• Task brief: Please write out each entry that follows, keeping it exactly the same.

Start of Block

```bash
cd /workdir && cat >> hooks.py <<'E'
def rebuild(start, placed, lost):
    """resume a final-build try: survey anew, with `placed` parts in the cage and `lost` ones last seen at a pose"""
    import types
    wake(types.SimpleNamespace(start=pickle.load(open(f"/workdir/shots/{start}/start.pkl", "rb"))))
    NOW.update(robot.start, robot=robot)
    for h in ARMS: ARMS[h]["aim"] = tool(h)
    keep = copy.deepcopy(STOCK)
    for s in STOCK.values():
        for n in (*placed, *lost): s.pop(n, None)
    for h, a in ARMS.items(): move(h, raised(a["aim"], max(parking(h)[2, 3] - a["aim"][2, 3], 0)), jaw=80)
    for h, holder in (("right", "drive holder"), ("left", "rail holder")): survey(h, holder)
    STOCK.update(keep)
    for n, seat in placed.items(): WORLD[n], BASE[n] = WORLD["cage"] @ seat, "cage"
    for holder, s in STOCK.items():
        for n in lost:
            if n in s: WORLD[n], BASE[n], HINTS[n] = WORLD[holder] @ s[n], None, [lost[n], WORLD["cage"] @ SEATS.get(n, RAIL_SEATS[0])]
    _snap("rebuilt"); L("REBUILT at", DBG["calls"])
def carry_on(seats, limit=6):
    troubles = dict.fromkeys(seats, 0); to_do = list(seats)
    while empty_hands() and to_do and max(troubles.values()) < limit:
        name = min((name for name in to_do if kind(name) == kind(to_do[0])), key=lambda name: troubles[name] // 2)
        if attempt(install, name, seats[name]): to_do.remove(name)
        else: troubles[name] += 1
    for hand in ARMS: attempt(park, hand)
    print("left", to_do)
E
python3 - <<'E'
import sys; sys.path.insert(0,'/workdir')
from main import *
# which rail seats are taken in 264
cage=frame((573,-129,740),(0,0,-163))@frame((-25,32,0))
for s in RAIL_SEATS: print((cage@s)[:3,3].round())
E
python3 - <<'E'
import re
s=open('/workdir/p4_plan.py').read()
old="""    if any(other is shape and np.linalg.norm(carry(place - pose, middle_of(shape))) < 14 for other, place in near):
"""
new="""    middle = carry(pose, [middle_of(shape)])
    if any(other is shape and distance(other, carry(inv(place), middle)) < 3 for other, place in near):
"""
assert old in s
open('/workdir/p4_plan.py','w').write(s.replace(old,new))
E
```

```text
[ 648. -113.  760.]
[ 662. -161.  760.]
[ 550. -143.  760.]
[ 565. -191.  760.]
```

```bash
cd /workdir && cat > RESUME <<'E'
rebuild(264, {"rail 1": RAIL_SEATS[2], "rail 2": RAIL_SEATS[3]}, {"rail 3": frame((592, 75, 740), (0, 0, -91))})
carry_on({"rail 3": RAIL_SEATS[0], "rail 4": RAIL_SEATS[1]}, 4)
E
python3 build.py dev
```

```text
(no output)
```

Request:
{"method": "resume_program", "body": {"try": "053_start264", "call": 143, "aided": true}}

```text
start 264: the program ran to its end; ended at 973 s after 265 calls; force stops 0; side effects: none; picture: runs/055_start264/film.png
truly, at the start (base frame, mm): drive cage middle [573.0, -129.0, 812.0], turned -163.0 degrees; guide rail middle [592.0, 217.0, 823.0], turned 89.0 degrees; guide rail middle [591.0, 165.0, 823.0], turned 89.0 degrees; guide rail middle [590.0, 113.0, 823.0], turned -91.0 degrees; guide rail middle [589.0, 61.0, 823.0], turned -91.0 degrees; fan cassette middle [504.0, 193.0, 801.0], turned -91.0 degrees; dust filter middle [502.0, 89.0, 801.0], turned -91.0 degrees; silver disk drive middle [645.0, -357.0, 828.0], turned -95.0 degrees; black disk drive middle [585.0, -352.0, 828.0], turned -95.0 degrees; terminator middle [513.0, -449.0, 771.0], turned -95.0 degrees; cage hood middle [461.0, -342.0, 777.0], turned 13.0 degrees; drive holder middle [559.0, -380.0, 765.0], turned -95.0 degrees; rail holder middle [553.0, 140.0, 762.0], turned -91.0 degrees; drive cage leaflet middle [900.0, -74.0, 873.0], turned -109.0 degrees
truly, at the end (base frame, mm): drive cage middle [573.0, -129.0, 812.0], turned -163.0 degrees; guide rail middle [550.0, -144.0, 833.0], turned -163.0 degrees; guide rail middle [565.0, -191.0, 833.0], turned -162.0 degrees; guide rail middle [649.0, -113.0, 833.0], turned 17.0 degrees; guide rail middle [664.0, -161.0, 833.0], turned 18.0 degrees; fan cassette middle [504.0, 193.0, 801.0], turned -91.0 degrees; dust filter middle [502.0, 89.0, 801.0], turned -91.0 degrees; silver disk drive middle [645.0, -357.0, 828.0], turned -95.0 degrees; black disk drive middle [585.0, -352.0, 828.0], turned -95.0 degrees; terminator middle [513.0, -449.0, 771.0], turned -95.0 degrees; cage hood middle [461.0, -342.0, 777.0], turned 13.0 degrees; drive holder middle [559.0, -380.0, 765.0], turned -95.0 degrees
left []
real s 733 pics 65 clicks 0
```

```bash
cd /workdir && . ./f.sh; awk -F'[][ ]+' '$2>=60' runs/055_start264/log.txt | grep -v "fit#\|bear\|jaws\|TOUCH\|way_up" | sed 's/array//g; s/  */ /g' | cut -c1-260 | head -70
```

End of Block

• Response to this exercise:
```bash
cd /workdir && cat >> hooks.py <<'E'
def rebuild(start, placed, lost):
    """resume a final-build try: survey anew, with `placed` parts in the cage and `lost` ones last seen at a pose"""
    import types
    wake(types.SimpleNamespace(start=pickle.load(open(f"/workdir/shots/{start}/start.pkl", "rb"))))
    NOW.update(robot.start, robot=robot)
    for h in ARMS: ARMS[h]["aim"] = tool(h)
    keep = copy.deepcopy(STOCK)
    for s in STOCK.values():
        for n in (*placed, *lost): s.pop(n, None)
    for h, a in ARMS.items(): move(h, raised(a["aim"], max(parking(h)[2, 3] - a["aim"][2, 3], 0)), jaw=80)
    for h, holder in (("right", "drive holder"), ("left", "rail holder")): survey(h, holder)
    STOCK.update(keep)
    for n, seat in placed.items(): WORLD[n], BASE[n] = WORLD["cage"] @ seat, "cage"
    for holder, s in STOCK.items():
        for n in lost:
            if n in s: WORLD[n], BASE[n], HINTS[n] = WORLD[holder] @ s[n], None, [lost[n], WORLD["cage"] @ SEATS.get(n, RAIL_SEATS[0])]
    _snap("rebuilt"); L("REBUILT at", DBG["calls"])
def carry_on(seats, limit=6):
    troubles = dict.fromkeys(seats, 0); to_do = list(seats)
    while empty_hands() and to_do and max(troubles.values()) < limit:
        name = min((name for name in to_do if kind(name) == kind(to_do[0])), key=lambda name: troubles[name] // 2)
        if attempt(install, name, seats[name]): to_do.remove(name)
        else: troubles[name] += 1
    for hand in ARMS: attempt(park, hand)
    print("left", to_do)
E
python3 - <<'E'
import sys; sys.path.insert(0,'/workdir')
from main import *
# which rail seats are taken in 264
cage=frame((573,-129,740),(0,0,-163))@frame((-25,32,0))
for s in RAIL_SEATS: print((cage@s)[:3,3].round())
E
python3 - <<'E'
import re
s=open('/workdir/p4_plan.py').read()
old="""    if any(other is shape and np.linalg.norm(carry(place - pose, middle_of(shape))) < 14 for other, place in near):
"""
new="""    middle = carry(pose, [middle_of(shape)])
    if any(other is shape and distance(other, carry(inv(place), middle)) < 3 for other, place in near):
"""
assert old in s
open('/workdir/p4_plan.py','w').write(s.replace(old,new))
E
```

```text
[ 648. -113.  760.]
[ 662. -161.  760.]
[ 550. -143.  760.]
[ 565. -191.  760.]
```

```bash
cd /workdir && cat > RESUME <<'E'
rebuild(264, {"rail 1": RAIL_SEATS[2], "rail 2": RAIL_SEATS[3]}, {"rail 3": frame((592, 75, 740), (0, 0, -91))})
carry_on({"rail 3": RAIL_SEATS[0], "rail 4": RAIL_SEATS[1]}, 4)
E
python3 build.py dev
```

```text
(no output)
```

Request:
{"method": "resume_program", "body": {"try": "053_start264", "call": 143, "aided": true}}

```text
start 264: the program ran to its end; ended at 973 s after 265 calls; force stops 0; side effects: none; picture: runs/055_start264/film.png
truly, at the start (base frame, mm): drive cage middle [573.0, -129.0, 812.0], turned -163.0 degrees; guide rail middle [592.0, 217.0, 823.0], turned 89.0 degrees; guide rail middle [591.0, 165.0, 823.0], turned 89.0 degrees; guide rail middle [590.0, 113.0, 823.0], turned -91.0 degrees; guide rail middle [589.0, 61.0, 823.0], turned -91.0 degrees; fan cassette middle [504.0, 193.0, 801.0], turned -91.0 degrees; dust filter middle [502.0, 89.0, 801.0], turned -91.0 degrees; silver disk drive middle [645.0, -357.0, 828.0], turned -95.0 degrees; black disk drive middle [585.0, -352.0, 828.0], turned -95.0 degrees; terminator middle [513.0, -449.0, 771.0], turned -95.0 degrees; cage hood middle [461.0, -342.0, 777.0], turned 13.0 degrees; drive holder middle [559.0, -380.0, 765.0], turned -95.0 degrees; rail holder middle [553.0, 140.0, 762.0], turned -91.0 degrees; drive cage leaflet middle [900.0, -74.0, 873.0], turned -109.0 degrees
truly, at the end (base frame, mm): drive cage middle [573.0, -129.0, 812.0], turned -163.0 degrees; guide rail middle [550.0, -144.0, 833.0], turned -163.0 degrees; guide rail middle [565.0, -191.0, 833.0], turned -162.0 degrees; guide rail middle [649.0, -113.0, 833.0], turned 17.0 degrees; guide rail middle [664.0, -161.0, 833.0], turned 18.0 degrees; fan cassette middle [504.0, 193.0, 801.0], turned -91.0 degrees; dust filter middle [502.0, 89.0, 801.0], turned -91.0 degrees; silver disk drive middle [645.0, -357.0, 828.0], turned -95.0 degrees; black disk drive middle [585.0, -352.0, 828.0], turned -95.0 degrees; terminator middle [513.0, -449.0, 771.0], turned -95.0 degrees; cage hood middle [461.0, -342.0, 777.0], turned 13.0 degrees; drive holder middle [559.0, -380.0, 765.0], turned -95.0 degrees
left []
real s 733 pics 65 clicks 0
```

```bash
cd /workdir && . ./f.sh; awk -F'[][ ]+' '$2>=60' runs/055_start264/log.txt | grep -v "fit#\|bear\|jaws\|TOUCH\|way_up" | sed 's/array//g; s/  */ /g' | cut -c1-260 | head -70
```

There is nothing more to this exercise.